Primary Objectives:

  1. Install and use Visual Studio
  2. Learn C#
  3. Be able to write a moderately complex C# console program using "C-sharpese"
  4. Continue to hone your Git skills with branching

Overall Requirements:

  • Use Visual Studio IDE for Windows only
  • Your C# version should produce identical results to the given Java version when run from the command prompt
  • All C# code must be commented with XML comments at least as much as the Java code has been with Javadoc comments
  • Do NOT use Git commands from within Visual Studio. You may only use the command line for Git.
  • Has .gitignore appropriate for C# development; repository does not contain binaries or intermediate files, i.e. source code only

"As a student in CS 460 I want to write an example C# application so I can prove that I know the C# language and can work in the professional Visual Studio environment."

Questions/Tasks:

  1. [Setup] Get your development environment set-up: download and install Visual Studio IDE. (Community 2017 free version is fine); DO NOT USE THE MAC VERSION. It is not the same product and will not do what we need this year.
  2. [Setup] Download the Java application provided here: javacode2.zip. Review the code; and compile and run to learn what it does. This version is different from last year.
  3. [Planning & Design] Your job is to replicate (i.e. translate) this Java program but in C#. You should write a C# console application from scratch that does exactly what the Java version does. Do not copy and paste the code. Type it in and translate as you go. Let me repeat. DO NOT COPY, PASTE and then TRY TO FIX THE ERRORS!
  4. [Content/Coding] Start a new C# console application whose code is inside a HW3 folder in your Git repository. Add and commit your project files and code just like normal, but do use Visual Studio's .gitignore file so that the multitude of unnecessary files are not shouting to be added to Git. As with the last homework, all work for this homework should be done in a new feature branch with multiple commits over time.
  5. [Content/Coding] Write C# class files and code as necessary to duplicate the behavior of the required code. You should try to stick as close as possible to the Java code, so translate it -- don't do it your own way. This is because I have purposefully chosen certain language features that I want you to learn in C#.

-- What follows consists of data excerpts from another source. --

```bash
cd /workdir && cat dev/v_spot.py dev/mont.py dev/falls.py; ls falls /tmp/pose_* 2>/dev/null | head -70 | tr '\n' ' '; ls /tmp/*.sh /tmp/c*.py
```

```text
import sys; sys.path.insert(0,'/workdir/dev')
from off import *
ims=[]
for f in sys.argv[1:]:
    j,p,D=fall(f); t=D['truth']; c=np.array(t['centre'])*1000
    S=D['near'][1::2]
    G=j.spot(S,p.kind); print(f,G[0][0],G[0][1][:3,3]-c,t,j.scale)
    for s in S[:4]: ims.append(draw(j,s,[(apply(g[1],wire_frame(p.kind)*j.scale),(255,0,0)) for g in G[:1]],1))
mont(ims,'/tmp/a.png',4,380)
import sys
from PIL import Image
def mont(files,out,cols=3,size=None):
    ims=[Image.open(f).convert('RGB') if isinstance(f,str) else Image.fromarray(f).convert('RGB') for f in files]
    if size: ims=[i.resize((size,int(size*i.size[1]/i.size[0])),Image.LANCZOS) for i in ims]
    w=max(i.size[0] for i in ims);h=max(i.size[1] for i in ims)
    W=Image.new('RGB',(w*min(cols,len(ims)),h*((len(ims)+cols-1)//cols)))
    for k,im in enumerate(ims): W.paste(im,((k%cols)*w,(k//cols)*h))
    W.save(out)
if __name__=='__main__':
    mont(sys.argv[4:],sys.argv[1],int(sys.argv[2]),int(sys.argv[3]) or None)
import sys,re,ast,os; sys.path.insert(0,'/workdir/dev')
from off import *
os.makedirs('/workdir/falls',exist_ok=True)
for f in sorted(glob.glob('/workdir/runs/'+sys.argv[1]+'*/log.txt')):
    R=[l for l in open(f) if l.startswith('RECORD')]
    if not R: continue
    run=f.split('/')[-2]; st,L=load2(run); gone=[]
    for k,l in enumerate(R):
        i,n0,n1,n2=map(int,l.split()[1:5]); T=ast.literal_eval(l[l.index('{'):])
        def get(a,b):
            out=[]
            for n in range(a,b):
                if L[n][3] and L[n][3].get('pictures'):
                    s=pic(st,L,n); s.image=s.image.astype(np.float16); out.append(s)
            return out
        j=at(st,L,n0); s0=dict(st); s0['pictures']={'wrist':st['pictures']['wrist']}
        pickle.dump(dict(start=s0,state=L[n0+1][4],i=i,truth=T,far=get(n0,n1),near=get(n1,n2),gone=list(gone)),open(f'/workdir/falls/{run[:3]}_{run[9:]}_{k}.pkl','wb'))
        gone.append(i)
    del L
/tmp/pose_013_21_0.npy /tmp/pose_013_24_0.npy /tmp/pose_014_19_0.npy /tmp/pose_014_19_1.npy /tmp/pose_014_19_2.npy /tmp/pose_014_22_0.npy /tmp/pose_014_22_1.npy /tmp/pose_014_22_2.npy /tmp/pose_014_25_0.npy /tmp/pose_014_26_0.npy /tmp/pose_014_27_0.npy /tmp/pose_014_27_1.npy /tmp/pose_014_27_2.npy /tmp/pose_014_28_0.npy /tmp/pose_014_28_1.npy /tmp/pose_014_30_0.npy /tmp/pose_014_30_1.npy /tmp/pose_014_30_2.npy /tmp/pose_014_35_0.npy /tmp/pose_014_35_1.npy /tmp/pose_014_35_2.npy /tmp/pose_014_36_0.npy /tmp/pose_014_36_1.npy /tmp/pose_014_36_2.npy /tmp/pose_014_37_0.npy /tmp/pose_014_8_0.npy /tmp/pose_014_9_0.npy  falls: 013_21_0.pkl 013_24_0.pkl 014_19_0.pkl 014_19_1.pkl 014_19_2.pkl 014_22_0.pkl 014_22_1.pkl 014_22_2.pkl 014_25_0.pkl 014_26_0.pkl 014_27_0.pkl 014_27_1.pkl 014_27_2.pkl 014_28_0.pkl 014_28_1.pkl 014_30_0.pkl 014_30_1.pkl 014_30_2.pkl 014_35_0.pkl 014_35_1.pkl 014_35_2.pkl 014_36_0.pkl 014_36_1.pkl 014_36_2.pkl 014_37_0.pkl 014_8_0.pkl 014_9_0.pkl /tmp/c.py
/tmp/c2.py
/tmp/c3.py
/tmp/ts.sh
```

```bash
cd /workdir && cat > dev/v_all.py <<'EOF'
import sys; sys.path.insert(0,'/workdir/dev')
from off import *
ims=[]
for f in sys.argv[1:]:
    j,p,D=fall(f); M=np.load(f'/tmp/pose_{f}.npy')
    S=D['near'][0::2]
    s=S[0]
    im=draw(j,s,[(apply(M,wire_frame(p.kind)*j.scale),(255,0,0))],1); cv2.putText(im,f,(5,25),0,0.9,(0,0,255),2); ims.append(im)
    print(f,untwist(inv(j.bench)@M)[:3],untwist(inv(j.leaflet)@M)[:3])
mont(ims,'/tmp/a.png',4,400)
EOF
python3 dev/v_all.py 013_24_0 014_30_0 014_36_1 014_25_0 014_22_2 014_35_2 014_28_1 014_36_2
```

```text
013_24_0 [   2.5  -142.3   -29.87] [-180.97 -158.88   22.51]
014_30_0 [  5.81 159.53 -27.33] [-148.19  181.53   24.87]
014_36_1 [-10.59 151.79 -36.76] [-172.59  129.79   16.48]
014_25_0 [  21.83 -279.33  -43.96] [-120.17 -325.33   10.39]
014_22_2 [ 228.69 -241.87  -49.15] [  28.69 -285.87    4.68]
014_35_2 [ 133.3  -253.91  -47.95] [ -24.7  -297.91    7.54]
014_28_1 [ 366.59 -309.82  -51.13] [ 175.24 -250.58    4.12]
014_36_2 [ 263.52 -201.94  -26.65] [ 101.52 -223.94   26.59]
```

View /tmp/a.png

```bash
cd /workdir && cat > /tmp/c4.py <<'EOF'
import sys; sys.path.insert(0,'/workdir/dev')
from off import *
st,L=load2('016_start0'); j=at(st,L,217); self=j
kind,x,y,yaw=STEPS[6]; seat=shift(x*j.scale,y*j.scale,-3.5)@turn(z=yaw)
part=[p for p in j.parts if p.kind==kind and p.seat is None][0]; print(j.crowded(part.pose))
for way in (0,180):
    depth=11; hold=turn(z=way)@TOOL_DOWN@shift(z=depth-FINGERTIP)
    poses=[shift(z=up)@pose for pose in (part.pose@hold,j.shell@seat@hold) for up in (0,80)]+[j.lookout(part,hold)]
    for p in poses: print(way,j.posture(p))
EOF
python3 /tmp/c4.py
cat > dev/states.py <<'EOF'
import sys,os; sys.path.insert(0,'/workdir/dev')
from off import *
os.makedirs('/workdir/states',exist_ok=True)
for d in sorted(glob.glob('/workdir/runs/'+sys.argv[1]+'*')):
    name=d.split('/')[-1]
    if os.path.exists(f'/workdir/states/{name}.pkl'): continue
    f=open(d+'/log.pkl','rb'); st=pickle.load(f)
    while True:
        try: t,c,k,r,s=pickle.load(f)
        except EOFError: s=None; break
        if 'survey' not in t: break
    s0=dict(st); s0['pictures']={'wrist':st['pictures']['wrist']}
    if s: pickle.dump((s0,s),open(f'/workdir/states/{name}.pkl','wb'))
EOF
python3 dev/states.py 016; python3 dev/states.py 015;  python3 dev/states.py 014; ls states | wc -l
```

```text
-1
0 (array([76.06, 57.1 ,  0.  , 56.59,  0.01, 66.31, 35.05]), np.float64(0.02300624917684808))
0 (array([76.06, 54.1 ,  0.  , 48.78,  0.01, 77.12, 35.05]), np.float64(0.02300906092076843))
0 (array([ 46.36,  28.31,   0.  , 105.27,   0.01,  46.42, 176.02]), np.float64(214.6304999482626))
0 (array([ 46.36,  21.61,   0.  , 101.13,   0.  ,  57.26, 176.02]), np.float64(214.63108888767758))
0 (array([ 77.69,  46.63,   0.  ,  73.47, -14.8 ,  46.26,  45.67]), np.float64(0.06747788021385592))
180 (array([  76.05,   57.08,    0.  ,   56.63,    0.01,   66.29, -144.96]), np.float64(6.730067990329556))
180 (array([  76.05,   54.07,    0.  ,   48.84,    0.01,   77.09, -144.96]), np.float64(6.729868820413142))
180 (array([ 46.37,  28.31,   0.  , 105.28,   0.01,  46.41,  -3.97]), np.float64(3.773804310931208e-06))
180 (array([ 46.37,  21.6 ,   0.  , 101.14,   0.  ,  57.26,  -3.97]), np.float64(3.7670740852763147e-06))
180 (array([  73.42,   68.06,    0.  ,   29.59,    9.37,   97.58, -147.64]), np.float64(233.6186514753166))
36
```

    Don't try to copy in the Java code and edit it to fix errors. You want to write it from scratch so you begin to learn the Visual Studio IDE style of development (i.e. code completion, IntelliSense, looking up documentation, keyboard shortcuts ...). You should have multiple commits showing how you wrote this from scratch.

    I highly suggest that you implement the classes in this order:

    1. Node.javaNode.cs
    2. QueueInterface.java?.cs
    3. QueueUnderflowException.javaQueueUnderflowException.cs
    4. LinkedQueue.javaLinkedQueue.cs
    5. Main.java?.cs
  6. [Content/Coding] Where the syntax is identical between C# and Java you of course do not need to change anything. However, C# makes use of new language features to solve common tasks and you should learn and use those (looking at you properties). Little things are important, for example C# has a String class but convention says you use the string type name -- so please do that. Please follow all C# conventions for naming things (names that start with upper case for example). The code does not have to be 100% exactly the same as long as the behavior is the same. Yes, you'll need to find the equivalent of System.out.println, LinkedList, StringBuilder, generics, ... Don't worry about making accessibility modifiers the same.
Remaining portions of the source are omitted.